British Executions

Harold Apted

Age: 20

Sex: male

Crime: murder

Date Of Execution: 18 Mar 1902

Crime Location: Southborough, Tonbridge

Execution Place: Maidstone

Method: hanging

Executioner: William Billington

Source: http://greggmanning.scstamps.co.uk/Murder1/DOCA.HTML#Appleton,

Harold Apted was convicted of the murder of Frances O'Rourke 7 and sentenced to death.

Frances O'Rourke had been sent on an errand to pick up a parcel by her parents at 2pm. She arrived at the shop about an hour later and collected the parcel after waiting for some time and set off to return home at 3.50pm.

Frances O'Rourke was later seen getting into a four wheel horse drawn van at 4.30pm just down from the Cross Keys Inn and was later seen by witnesses sat in it next to the driver as it went along. Then at 5.30pm the van was seen to be being driven fast from the direction of Vauxhall Pond towards Tonbridge.

When Frances O'Rourke failed to return home a search was made but she wasn't found until the next day when she was seen by a labourer as he was walking to working in Vauxhall Pond.

She was found partially clothed with her clothes piled up nearby in a field. An attempt had been made to rape her and she had been stabbed behind the ear. The knife was still caught up in her matted hair. It was a two bladed pocket knife with a yellowed handle. The wound was 1 1⁄2 inches deep.

A woman that had seen the van knew who the driver was and so the police went to see Harold Apted who lived in Tonbridge.

He denied the murder but blood was found on his shirt and jacket and his van had recently been scrubbed although not all the blood had been removed.

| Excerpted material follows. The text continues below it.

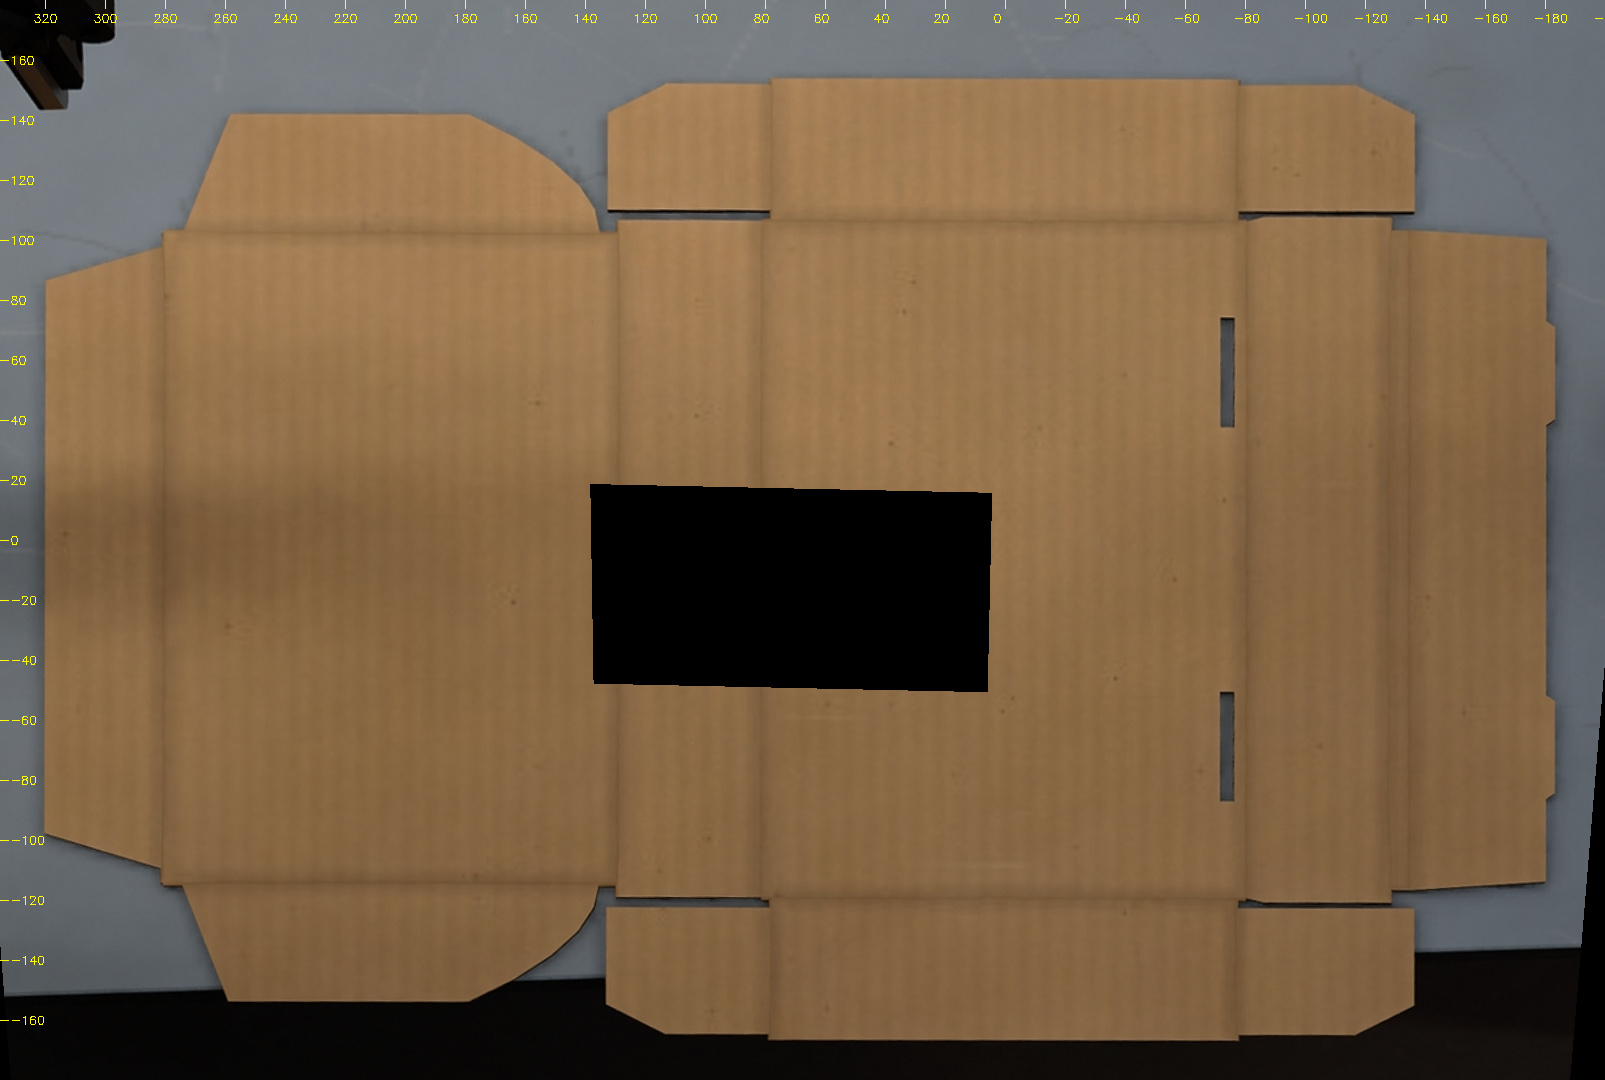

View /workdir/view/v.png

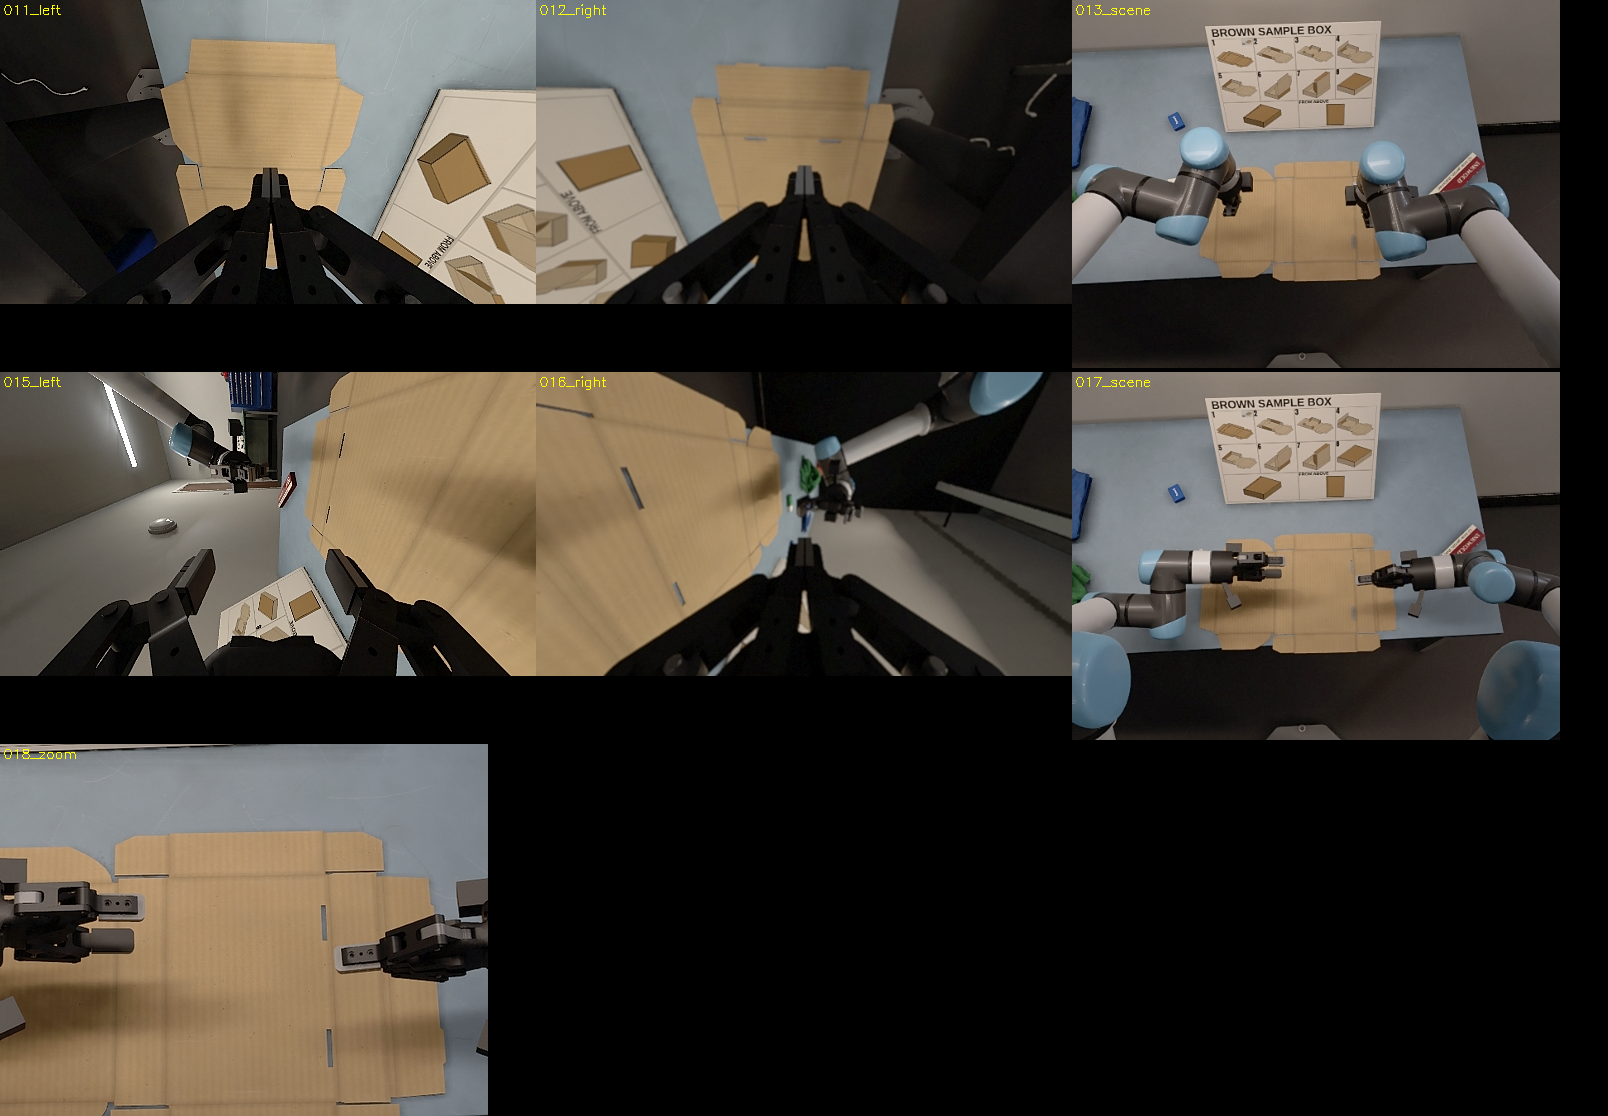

The blood in the van was described as resembling mammalian blood which was said to be not too different from human blood.

The police also traced the knife to a man that said he had lent it to Harold Apted some time before. The knife had blood stains on it and human hair. A 12 year old boy said that he had seen Harold Apted borrow the knife and had also seen him kill rabbits with it saying that he would stab the rabbits by the side of their necks.

Harold Apted said that he had lost the knife some months before.